Çünkü bir insanı tanımak kolay değildir.

Bir çoğumuz üniversite okuduk. Okurken çok samimi olup da, asla kavga etmeyiz, anlaşmazlığa düşmeyiz diyerek, ev arkadaşı olarak seçtiğimiz insanın, aynı evi paylaşmaya, aynı lavaboyu, tuvaleti, mutfağı kullanmaya başladığımız zaman işlerin nasıl da değiştiği gördük. Çok iyi dostumuz olan arkadaşımızın kısa zamanda düşmanımız haline gelmiştir. Evlilikte ev arkadaşlığında olmayan ek sorumluluklarda vardır.

İnsanı tanımanın zor olduğunu anlatmak için bunları yazıyorum. Ayrıca evlilik olayında, “birbirini yeterince tanımadan yapılmış evliliklerin hepsi de kötü gidecek” diye bir kural da yoktur.

Uzun nişanlılık dönemi de birbirini tanımaya yetmez. Sanal ortamda da, telefon görüşmeleri ile de bir insanı tanıyamazsınız. Ama birkaç saatlik çarşı gezmesi bayanın durumu hakkında çok şeyin fikrini verir.

Ama yine de karşı tarafı tanımak zordur. Ben altı yıl flört edip sonra evlenen, daha sonra 15 günde boşanma kararı alan çift biliyorum.

Gazetelerden okuduğumuza göre, son yıllarda ülkemizde boşanmaların artmaktadır. Bunun en önemli sebeplerinden biri, kadının ekonomik bağımsızlığını kazanmasıdır. Evde kocasına tartışma sırasında “sen çalışıyorsan bende çalışıyorum.” demesidir.

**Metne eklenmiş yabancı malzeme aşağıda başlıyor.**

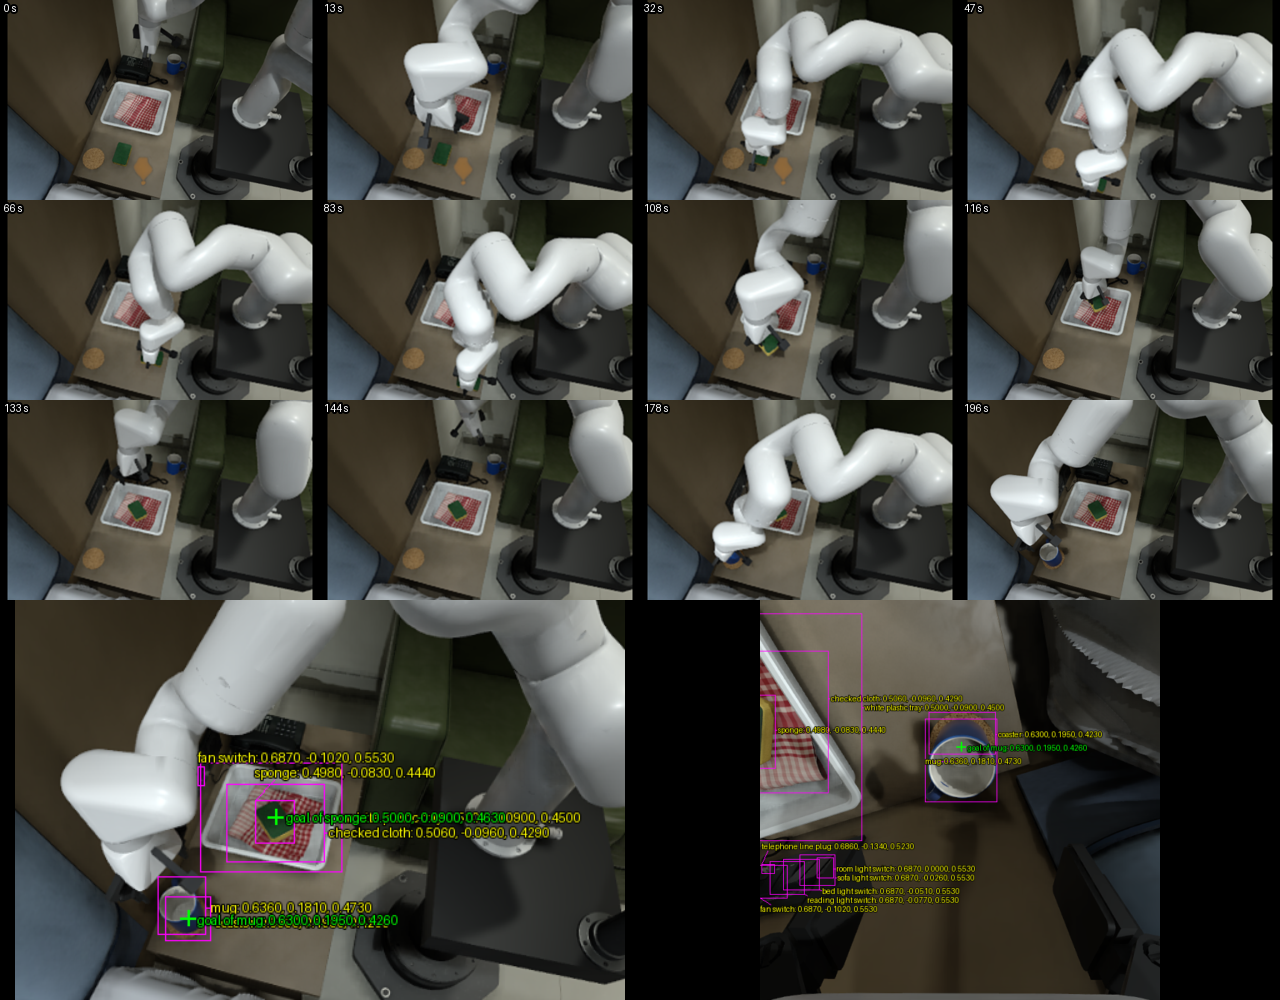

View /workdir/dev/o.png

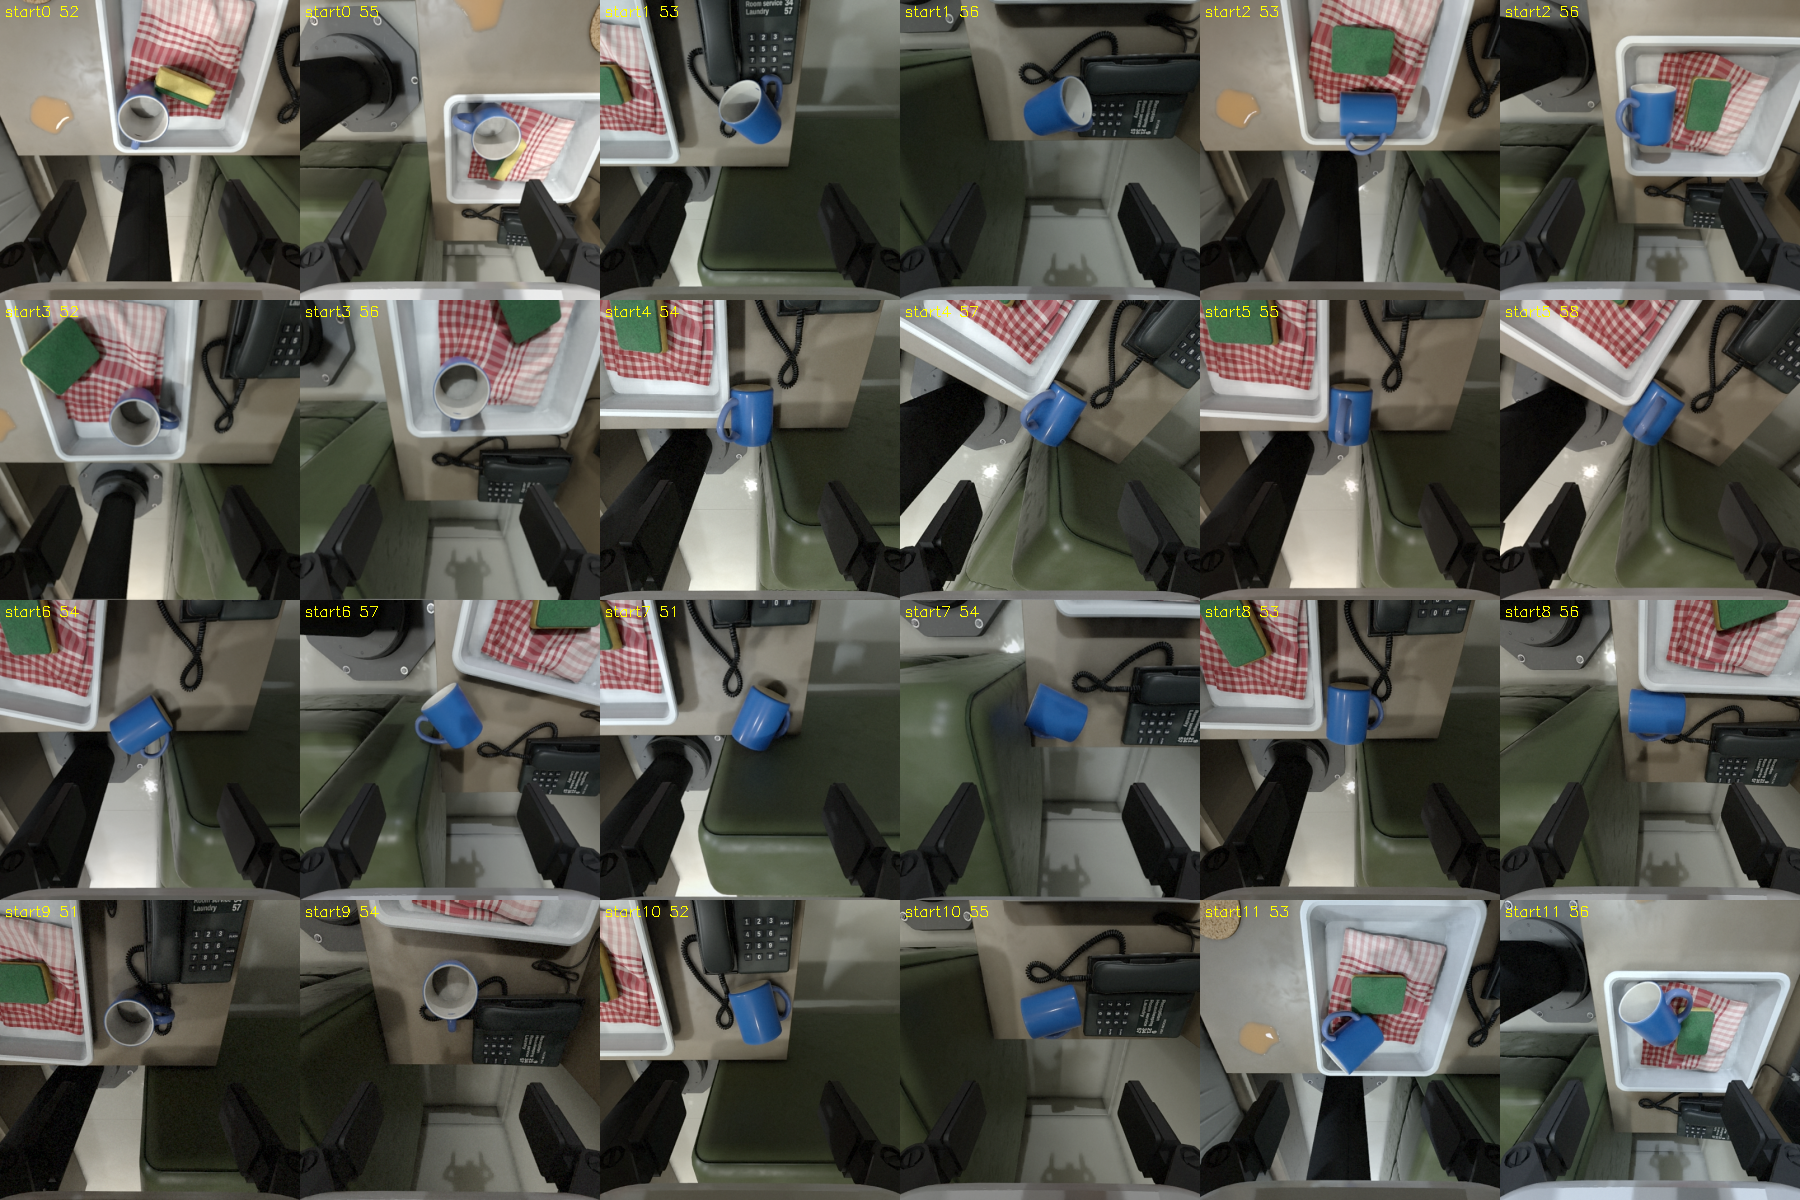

İşin içine “mantık” sokulmaya çalışılması da bilinen “evlilik stratejileri”ndendir. Ama artık bu da işlemiyor, işe yaramıyor. Evliliği kurtaramıyor.

Ne yapılması gerekiyor?

Evliliğin devamı için, çiftlerin birbirini tanımaya ek çaba harcamaları gerekir. Bunun yanında karşılıklı anlayış ve hoşgörü de olmalıdır. Bir de herkesi olduğu gibi kabül etmek gerekir. Kimse değişmez. Ancak bundan sonra göreceğiz ki, evlilik yolunda ilerleyen beraberlikler yeni ve önü açık bir boyut kazanmış olacaktır.

 
Toplam blog
: 718
: 2690
Kayıt tarihi
: 13.07.06
 
 

Tıp alanında doktor olarak çalışmaktayım, beyin cerrahi uzmanıyım..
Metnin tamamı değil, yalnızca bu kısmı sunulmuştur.